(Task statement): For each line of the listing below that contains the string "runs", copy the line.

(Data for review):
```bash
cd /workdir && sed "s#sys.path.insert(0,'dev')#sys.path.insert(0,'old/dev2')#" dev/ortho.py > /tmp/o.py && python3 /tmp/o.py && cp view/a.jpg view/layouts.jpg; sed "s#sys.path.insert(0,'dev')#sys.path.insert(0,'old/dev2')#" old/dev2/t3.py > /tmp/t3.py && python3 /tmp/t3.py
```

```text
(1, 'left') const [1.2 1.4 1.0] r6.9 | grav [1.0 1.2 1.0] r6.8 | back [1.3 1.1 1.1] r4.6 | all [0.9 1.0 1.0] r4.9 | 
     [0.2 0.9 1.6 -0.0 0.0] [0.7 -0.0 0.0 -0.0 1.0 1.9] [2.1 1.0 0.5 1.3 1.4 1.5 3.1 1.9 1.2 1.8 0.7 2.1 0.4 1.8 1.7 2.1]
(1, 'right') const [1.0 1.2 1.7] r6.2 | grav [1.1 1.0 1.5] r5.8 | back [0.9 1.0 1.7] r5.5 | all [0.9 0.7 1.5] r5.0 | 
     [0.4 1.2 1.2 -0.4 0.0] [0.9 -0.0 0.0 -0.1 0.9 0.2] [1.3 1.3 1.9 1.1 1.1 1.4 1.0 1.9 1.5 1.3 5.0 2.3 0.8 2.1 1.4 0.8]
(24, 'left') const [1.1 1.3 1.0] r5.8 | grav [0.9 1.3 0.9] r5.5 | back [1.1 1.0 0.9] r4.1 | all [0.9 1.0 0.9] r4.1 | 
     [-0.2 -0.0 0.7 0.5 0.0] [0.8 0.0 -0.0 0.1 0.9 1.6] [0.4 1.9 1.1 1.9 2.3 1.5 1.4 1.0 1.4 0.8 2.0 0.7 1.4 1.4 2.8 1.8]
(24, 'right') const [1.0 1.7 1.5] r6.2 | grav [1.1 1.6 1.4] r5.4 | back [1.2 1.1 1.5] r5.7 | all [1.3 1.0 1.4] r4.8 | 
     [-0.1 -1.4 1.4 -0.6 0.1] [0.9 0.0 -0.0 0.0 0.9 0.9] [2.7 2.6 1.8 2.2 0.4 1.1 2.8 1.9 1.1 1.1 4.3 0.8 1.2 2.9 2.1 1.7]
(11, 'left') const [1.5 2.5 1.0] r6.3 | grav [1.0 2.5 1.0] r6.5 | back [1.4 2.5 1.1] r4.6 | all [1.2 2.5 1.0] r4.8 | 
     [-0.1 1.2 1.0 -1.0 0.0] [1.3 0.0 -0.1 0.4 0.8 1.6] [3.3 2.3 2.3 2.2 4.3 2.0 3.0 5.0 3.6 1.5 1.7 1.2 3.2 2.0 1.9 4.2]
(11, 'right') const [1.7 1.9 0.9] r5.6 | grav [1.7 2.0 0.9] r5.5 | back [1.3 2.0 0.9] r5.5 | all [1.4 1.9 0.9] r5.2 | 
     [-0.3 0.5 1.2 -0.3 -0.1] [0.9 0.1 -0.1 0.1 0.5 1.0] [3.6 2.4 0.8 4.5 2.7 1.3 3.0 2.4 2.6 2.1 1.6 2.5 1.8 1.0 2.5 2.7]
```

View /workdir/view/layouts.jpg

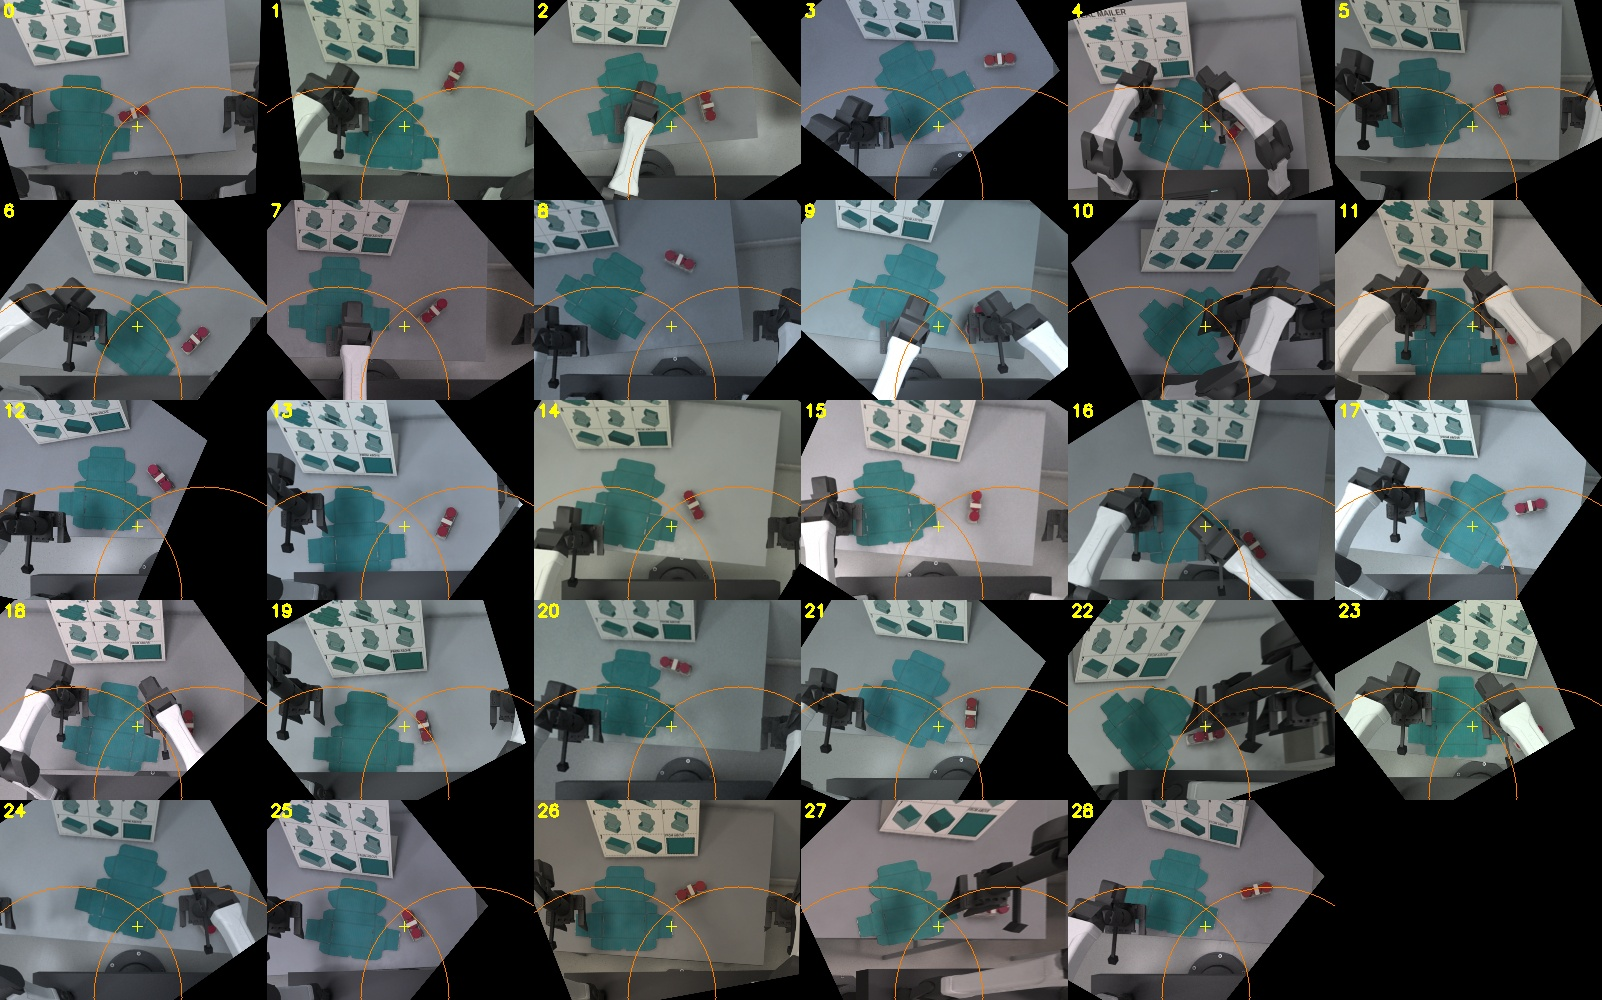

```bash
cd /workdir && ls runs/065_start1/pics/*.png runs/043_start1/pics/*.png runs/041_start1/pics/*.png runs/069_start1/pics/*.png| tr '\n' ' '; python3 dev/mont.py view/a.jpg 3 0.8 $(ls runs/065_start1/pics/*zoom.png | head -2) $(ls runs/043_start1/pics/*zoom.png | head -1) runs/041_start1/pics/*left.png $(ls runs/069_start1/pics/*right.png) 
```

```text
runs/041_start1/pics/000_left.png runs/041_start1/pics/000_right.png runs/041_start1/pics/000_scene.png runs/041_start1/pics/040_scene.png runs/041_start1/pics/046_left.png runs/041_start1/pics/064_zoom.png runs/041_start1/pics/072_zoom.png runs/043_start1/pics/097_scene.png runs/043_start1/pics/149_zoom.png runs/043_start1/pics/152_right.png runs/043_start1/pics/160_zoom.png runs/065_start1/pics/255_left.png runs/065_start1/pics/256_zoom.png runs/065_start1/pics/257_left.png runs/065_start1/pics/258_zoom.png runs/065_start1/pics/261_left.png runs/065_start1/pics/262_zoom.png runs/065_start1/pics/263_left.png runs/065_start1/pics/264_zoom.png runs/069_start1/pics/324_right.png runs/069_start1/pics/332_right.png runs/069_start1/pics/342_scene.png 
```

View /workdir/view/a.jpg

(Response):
cd /workdir && ls runs/065_start1/pics/*.png runs/043_start1/pics/*.png runs/041_start1/pics/*.png runs/069_start1/pics/*.png| tr '\n' ' '; python3 dev/mont.py view/a.jpg 3 0.8 $(ls runs/065_start1/pics/*zoom.png | head -2) $(ls runs/043_start1/pics/*zoom.png | head -1) runs/041_start1/pics/*left.png $(ls runs/069_start1/pics/*right.png) 
runs/041_start1/pics/000_left.png runs/041_start1/pics/000_right.png runs/041_start1/pics/000_scene.png runs/041_start1/pics/040_scene.png runs/041_start1/pics/046_left.png runs/041_start1/pics/064_zoom.png runs/041_start1/pics/072_zoom.png runs/043_start1/pics/097_scene.png runs/043_start1/pics/149_zoom.png runs/043_start1/pics/152_right.png runs/043_start1/pics/160_zoom.png runs/065_start1/pics/255_left.png runs/065_start1/pics/256_zoom.png runs/065_start1/pics/257_left.png runs/065_start1/pics/258_zoom.png runs/065_start1/pics/261_left.png runs/065_start1/pics/262_zoom.png runs/065_start1/pics/263_left.png runs/065_start1/pics/264_zoom.png runs/069_start1/pics/324_right.png runs/069_start1/pics/332_right.png runs/069_start1/pics/342_scene.png 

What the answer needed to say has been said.